The world had taught me to be cruel, but I kept a ledger of kindness too. I learned how to punish and when to forgive. The punishments were public and raw—one of the main parts of the life I had chosen. Miriam's fall had set a lecture on what the world might do to conspirators. Jaliyah's smaller, repeated failures left her adrift as sponsors dropped her, as agents turned away, as cameras stopped focusing and found a new face to feed their hunger.
When I got the last message that mattered—when an investigator told me that Colt Maeda would face charges because of his footage and his lies—I felt a cool lightness in my chest. Colt had been the one who traded pictures and private hours like debt. He came to a public hearing thinking he was untouchable. We made sure he wasn't.
You have to understand—public disgrace is not the same as justice. But it does something to people who thought of others as playthings. It makes them small. It makes them careful.
The final piece of the life I had been building was not even mine to take. On a cold autumn night Finley walked me onto a small stage at a private benefit.
"The world knows her as Lauryn Ferreira," he said into the microphone. "She had a hard year."
He did not need to say more. He set his hand in mine in a gesture that no one filmed. He put a small golden rose in my palm—the same kind that Blaise had once offered on the runway.
"Keep it," Blaise said from the wings, smiling like someone who had started a fire and had already warmed himself.
I kept the rose.
Years from the night I woke up on that couch, years after Miriam's prison, after Colt's arrest, after Booker Bray learned the difference between a ledger and a life, people would still ask how I had done it.
I would tell them this: I was given a second chance. I learned to read people with the slightest touch. I learned which hands to accept and which to close into fists. I accepted love when it came steady, not flashy; I accepted help when it was quiet and real. I kept a list only to remind me of what I had lost and what I would not lose again.

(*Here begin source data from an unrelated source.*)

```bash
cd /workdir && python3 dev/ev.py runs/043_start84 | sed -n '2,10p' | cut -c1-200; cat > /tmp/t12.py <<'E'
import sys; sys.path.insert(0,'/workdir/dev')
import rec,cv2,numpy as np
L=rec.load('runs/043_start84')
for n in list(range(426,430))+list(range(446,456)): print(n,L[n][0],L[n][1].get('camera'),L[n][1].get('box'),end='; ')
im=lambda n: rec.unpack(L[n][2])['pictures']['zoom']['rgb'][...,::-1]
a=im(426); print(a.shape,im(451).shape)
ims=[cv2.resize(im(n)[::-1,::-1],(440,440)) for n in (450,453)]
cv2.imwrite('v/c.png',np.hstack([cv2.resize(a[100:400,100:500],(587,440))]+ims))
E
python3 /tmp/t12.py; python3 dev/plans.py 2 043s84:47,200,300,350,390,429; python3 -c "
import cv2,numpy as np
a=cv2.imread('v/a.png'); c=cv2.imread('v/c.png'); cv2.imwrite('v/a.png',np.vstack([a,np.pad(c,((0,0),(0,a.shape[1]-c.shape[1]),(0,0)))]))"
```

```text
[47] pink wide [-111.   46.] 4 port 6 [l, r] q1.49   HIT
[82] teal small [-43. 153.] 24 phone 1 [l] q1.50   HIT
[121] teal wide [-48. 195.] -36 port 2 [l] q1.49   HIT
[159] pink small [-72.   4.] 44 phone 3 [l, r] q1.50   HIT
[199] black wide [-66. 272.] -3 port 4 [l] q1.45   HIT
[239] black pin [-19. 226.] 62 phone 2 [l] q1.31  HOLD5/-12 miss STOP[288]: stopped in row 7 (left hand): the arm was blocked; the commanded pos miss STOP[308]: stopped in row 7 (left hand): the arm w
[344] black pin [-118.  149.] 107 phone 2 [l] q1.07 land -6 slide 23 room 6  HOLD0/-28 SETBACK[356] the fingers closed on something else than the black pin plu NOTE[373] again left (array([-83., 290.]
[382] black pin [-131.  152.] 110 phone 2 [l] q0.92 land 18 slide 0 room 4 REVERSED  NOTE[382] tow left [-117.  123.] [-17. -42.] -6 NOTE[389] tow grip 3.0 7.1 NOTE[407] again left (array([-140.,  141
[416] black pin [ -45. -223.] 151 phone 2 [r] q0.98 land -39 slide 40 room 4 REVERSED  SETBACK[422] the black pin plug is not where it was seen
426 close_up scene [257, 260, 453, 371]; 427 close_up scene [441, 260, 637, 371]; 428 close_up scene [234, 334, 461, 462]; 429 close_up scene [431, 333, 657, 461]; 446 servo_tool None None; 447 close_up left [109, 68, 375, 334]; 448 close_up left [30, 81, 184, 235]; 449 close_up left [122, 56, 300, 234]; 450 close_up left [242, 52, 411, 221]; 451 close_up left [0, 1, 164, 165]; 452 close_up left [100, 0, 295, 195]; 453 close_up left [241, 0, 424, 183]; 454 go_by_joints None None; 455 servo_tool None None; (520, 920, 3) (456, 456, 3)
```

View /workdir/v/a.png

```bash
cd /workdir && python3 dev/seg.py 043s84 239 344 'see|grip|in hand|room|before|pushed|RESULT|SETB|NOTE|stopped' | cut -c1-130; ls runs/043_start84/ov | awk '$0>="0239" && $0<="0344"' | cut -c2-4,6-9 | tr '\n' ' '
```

"Do you still hate them?" someone asked me once.
"I don't hate," I said. "I remember. Justice is not a story of cruelty. It's the quiet settling of rights."
Finley squeezed my hand. His scarred cheek caught the light that came off the golden petal in my palm.
"You're stubborn," he said, like a compliment.
"Someone had to be," I answered.
On the last page of my second life I pinned the rose in a small chest beside my scripts and call sheets. It is not a trophy. It is proof: that a hand can choose to give and a life can choose to go on.
Tonight, when the city sleeps under a mesh of neon and rain, I close my fingers around that rose and—because I can—touch my own palm.
"I am your person," I once sent to him in a text by mistake, and he answered simply: "Good."
I look at the golden petal and let that small miracle of words rest there.
It is a quiet, private ending, marked by a single object: the rose that Finley once handed me when the lights were hot and the world watched. It is mine—kept where I can see it in the dark, and know that I was brave enough to pick it up.